From Proposition 3, there follows this inequality: \(|\mathrm {J}_\nu (n) \mathrm {J}_\nu (n+2k+l)| < |\mathrm {J}_\nu (n+2k) \mathrm {J}_\nu (n+l)|\) for \(n<0\) as \(q\rightarrow 0\). This inequality implies that the product of anti-diagonal elements is dominant in (7) for \(-n \gg 1\) (See (111)).

$$\begin{aligned} \begin{vmatrix} \\ \cdots&\mathrm {J}_\nu (n)&\cdots&\mathrm {J}_\nu (n+l)&\cdots \\ \vdots&\vdots&\ddots&\vdots&\vdots \\ \cdots&\mathrm {J}_\nu (n+2k)&\cdots&\mathrm {J}_\nu (n+2k+l)&\cdots \\ \\ \end{vmatrix}. \end{aligned}$$
(111)

Moreover, this is true even for the case in which all anti-diagonal elements have nonpositive arguments.
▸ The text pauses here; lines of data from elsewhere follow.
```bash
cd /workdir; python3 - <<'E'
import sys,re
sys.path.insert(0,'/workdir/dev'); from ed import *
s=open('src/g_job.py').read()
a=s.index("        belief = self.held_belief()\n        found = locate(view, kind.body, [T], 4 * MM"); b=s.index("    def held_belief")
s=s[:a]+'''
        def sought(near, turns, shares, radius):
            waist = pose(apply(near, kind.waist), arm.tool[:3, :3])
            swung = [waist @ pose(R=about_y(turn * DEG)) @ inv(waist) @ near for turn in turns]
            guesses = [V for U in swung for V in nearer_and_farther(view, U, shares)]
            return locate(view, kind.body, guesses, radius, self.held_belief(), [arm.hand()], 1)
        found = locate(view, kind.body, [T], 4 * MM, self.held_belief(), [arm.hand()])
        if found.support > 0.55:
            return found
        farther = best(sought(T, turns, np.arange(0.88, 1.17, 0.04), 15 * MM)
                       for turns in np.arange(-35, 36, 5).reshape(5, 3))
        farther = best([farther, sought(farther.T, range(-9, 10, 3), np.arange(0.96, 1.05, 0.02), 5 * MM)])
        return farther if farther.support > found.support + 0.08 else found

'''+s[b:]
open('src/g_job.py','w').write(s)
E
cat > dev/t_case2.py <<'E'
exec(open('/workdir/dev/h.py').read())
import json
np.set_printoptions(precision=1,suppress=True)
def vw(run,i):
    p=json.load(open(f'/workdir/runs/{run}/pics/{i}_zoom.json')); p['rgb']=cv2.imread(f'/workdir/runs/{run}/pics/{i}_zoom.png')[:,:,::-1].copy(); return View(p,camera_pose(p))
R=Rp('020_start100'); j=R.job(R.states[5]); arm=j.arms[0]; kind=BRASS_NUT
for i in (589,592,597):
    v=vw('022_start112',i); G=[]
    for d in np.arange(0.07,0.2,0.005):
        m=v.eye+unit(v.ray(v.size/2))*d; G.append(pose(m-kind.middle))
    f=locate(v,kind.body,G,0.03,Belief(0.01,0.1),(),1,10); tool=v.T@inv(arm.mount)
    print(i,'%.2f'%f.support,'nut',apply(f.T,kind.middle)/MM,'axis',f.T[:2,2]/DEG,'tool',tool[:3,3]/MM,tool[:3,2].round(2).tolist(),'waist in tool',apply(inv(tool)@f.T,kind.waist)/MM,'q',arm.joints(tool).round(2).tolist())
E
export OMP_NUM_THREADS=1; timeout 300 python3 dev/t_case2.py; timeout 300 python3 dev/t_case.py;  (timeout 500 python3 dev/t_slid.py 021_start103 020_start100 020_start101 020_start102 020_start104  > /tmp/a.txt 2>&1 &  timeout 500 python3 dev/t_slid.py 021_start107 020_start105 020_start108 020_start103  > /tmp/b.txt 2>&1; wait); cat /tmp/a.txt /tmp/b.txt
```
We first study the case (E). In this case, all anti-diagonal elements of (7) are of the type (81), and therefore we have

$$\begin{aligned} \tau _N^\nu (n) \sim (-1)^{\left( {\begin{array}{c}N\\ 2\end{array}}\right) } \prod _{k=n+N-1}^{n+2N-2} (-1)^{\left( {\begin{array}{c}k+\nu +1\\ 2\end{array}}\right) } p_2(k+\nu ) q^{\varphi _\nu (k) +p_1(k+\nu )}, \end{aligned}$$
(112)

where we have used the notation (76)–(78).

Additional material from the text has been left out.